WASHINGTON (Reuters)—A House of Representatives panel voted Wednesday to approve a plan that would make health and medical malpractice insurance companies subject to antitrust laws.
The bill, which was introduced in both the House and Senate last month, would repeal an exemption granted in 1945 and make health and medical malpractice insurance companies subject to laws that forbid price fixing, bid rigging and dividing markets between them.
The House Judiciary Committee amended its version of the bill to allow companies to work together to compile historical loss data.
Before the vote, Rep.

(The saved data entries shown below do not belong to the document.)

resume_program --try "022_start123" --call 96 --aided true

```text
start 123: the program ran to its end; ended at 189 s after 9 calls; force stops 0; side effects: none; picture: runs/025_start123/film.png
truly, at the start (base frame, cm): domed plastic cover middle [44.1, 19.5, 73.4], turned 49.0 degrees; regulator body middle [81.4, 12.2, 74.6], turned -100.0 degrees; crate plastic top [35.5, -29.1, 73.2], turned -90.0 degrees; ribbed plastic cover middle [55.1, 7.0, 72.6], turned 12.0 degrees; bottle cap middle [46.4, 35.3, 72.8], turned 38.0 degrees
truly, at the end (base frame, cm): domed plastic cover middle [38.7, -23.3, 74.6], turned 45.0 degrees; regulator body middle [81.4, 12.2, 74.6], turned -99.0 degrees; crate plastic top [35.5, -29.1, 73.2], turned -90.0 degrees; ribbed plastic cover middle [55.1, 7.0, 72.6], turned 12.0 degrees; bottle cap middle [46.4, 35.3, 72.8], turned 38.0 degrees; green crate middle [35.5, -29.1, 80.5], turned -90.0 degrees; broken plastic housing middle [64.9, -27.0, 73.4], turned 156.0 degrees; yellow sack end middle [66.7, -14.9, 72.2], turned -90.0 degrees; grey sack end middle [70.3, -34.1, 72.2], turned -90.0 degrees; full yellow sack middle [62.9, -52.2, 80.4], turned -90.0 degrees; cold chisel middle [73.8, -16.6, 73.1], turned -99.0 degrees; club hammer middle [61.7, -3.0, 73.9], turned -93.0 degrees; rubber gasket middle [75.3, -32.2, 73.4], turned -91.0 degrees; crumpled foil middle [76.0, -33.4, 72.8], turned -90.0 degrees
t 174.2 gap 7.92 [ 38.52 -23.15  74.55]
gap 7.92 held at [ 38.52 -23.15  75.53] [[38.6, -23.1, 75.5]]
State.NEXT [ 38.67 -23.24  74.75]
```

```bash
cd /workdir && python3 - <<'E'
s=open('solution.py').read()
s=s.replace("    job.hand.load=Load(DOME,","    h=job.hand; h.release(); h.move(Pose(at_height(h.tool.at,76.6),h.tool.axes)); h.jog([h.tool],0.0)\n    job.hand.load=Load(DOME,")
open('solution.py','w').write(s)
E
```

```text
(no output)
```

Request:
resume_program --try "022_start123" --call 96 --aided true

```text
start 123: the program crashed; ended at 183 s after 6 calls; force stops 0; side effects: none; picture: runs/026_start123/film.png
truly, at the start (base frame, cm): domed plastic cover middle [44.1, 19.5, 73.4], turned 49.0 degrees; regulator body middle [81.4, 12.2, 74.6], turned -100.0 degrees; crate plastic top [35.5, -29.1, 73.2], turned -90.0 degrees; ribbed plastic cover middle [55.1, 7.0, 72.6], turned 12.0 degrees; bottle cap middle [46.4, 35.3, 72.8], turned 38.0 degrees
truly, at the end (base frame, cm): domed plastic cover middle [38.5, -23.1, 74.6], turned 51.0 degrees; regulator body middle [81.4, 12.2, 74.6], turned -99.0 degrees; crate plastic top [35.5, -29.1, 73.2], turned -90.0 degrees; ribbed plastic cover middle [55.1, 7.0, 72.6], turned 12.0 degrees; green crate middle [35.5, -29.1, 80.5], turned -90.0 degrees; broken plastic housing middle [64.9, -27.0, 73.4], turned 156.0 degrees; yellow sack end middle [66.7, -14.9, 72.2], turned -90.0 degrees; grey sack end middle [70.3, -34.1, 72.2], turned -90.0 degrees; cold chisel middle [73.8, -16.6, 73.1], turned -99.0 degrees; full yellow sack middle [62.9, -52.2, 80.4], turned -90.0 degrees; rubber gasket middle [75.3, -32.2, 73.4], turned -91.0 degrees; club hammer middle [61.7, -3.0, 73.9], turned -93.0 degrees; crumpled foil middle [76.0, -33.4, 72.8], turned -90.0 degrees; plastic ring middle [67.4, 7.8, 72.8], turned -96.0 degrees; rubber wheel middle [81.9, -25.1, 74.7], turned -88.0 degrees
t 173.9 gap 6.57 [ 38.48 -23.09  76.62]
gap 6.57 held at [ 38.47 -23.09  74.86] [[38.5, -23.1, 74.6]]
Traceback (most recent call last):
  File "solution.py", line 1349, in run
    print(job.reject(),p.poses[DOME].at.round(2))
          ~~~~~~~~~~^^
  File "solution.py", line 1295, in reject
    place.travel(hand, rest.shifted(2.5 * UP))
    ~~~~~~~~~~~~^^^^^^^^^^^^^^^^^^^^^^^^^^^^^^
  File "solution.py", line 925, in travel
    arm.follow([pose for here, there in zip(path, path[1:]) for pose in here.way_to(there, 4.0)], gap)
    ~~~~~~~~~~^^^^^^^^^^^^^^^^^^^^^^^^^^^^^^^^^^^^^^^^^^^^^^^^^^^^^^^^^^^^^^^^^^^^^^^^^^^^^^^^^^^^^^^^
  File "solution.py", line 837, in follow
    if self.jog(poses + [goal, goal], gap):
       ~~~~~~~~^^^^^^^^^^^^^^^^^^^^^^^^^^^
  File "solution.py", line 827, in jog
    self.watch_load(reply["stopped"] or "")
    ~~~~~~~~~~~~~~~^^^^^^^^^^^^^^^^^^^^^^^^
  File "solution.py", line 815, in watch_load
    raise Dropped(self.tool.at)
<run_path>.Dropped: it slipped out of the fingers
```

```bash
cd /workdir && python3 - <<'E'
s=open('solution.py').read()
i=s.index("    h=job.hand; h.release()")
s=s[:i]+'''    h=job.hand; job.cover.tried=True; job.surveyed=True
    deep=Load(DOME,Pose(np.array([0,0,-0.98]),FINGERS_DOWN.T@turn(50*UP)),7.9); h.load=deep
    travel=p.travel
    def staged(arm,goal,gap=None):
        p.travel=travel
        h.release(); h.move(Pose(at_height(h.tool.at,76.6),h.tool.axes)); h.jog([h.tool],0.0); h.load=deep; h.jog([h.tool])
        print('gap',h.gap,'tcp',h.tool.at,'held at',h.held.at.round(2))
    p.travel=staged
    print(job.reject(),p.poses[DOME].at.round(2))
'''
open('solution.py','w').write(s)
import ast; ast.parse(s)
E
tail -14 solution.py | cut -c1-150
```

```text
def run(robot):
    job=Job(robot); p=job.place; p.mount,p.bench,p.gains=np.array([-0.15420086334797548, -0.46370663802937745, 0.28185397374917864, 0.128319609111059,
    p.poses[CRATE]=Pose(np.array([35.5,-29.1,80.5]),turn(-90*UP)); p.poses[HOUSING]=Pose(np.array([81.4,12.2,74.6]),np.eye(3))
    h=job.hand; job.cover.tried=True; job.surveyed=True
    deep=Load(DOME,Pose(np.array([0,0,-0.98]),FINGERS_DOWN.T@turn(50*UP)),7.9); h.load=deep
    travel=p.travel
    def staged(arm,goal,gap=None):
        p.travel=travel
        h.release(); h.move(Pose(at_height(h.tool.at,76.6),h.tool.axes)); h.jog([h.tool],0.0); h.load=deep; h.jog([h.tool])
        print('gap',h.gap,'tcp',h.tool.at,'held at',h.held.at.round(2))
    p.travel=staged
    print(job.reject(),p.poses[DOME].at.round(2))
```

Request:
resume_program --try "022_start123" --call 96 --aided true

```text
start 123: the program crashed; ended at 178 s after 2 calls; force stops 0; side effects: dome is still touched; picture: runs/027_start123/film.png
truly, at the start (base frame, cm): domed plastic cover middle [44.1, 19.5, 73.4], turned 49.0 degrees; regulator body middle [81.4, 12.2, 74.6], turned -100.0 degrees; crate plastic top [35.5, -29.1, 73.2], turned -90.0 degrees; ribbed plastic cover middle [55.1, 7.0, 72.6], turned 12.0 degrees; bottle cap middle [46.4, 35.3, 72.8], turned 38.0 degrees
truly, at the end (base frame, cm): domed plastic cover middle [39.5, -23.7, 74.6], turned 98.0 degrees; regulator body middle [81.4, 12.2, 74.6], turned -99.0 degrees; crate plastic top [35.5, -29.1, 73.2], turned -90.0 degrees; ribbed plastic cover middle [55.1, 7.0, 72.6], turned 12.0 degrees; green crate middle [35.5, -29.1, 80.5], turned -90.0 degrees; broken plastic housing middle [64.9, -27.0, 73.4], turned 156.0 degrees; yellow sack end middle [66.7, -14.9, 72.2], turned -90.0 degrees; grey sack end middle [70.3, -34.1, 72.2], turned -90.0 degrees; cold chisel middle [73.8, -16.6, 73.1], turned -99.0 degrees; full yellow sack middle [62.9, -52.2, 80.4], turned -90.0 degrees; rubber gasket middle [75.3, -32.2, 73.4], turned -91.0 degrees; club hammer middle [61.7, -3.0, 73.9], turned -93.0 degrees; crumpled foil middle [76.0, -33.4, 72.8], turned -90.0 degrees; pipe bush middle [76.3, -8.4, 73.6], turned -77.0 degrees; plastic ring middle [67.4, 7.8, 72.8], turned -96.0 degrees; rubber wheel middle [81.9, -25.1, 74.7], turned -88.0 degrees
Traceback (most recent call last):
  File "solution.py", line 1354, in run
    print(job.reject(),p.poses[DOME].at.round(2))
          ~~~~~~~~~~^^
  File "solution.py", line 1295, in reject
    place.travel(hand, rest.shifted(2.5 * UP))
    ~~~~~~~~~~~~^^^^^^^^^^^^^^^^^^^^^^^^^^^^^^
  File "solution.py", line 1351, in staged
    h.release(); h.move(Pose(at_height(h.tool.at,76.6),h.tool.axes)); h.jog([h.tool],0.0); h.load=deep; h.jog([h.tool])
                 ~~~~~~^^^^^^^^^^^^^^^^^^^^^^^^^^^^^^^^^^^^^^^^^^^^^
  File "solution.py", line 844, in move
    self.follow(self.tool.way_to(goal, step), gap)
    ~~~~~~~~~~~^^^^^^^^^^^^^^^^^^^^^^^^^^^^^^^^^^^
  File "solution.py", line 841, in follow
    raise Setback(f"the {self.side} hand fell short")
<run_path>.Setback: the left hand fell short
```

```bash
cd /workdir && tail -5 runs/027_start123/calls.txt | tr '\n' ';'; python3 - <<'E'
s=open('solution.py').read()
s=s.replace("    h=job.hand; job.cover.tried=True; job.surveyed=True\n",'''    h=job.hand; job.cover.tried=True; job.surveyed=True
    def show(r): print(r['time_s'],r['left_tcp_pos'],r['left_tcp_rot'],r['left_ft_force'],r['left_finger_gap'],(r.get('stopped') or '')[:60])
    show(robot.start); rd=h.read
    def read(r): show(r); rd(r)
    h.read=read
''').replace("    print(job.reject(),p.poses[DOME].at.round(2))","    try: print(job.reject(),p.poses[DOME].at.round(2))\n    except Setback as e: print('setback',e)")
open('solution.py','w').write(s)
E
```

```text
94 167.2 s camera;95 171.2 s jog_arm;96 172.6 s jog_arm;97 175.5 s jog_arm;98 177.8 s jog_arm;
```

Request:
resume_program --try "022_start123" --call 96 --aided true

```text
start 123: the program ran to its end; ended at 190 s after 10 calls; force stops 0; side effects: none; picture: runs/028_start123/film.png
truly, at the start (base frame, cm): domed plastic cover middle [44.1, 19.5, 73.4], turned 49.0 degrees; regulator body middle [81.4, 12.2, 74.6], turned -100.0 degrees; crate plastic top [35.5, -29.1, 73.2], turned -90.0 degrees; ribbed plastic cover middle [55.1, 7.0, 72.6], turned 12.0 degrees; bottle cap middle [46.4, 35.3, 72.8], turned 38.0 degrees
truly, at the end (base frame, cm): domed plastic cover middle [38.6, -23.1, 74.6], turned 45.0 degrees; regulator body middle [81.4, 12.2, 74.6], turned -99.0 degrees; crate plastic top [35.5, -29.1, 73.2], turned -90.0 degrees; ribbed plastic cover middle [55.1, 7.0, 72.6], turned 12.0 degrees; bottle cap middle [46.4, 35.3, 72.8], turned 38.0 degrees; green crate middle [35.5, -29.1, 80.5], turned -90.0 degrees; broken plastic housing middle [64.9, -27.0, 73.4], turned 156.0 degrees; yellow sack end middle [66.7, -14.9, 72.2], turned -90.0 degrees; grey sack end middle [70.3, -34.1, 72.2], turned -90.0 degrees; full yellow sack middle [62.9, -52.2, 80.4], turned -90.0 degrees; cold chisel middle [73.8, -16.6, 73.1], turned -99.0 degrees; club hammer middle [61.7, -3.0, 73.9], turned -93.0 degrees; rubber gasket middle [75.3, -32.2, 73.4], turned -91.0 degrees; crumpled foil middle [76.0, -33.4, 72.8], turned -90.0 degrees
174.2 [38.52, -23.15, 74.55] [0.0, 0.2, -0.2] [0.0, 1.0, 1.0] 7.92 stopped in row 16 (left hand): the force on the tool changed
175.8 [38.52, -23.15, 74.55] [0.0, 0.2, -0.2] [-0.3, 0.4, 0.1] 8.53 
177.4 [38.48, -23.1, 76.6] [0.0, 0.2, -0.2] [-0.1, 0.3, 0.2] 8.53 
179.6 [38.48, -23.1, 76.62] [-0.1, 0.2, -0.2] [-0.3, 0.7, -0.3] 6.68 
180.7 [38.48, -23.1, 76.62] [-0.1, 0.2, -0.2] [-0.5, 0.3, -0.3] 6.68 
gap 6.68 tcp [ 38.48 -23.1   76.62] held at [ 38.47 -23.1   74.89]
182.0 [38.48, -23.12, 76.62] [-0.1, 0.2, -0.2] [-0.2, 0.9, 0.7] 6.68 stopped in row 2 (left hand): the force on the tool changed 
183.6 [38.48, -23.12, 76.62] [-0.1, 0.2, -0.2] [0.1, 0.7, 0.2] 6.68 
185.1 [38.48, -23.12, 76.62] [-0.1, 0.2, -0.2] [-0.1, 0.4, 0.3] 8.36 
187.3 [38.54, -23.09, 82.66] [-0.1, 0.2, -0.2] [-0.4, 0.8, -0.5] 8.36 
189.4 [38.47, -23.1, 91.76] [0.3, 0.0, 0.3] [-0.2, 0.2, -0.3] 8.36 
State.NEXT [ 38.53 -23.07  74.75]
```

Anthony Weiner, D-N.Y., accused insurance companies of not competing on price and said they had benefited from inefficiencies in the marketplace.
"We're going to eliminate that quirk today," he said.
The Senate version of the bill will be offered as an amendment to health insurance reform legislation, said Senate Majority Leader Harry Reid, D-Nev., and Sen. Patrick Leahy, D-Vt., chairman of the Judiciary Committee.
"Ending this cozy exemption is another way to strengthen consumer choice through a competitive marketplace," Sen. Leahy added.
An insurance trade group argued insurers were already regulated by states and were already "subject to federal and state antitrust laws."
"Thus, the bills attempt to remedy a problem that does not exist," wrote Karen Ignagni, president of America's Health Insurance Plans.
Reports last month found that health insurance costs were going up and would continue to rise.
The Kaiser Family Foundation said the average premium for a company-provided family health insurance plan rose to $13,375 from $5,791 in 1999, a 131% jump.
Separately, the Business Roundtable, an organization that represents large U.S. corporations, said per-employee health costs would jump to $28,530 in 2019 from $10,743 currently if nothing is done.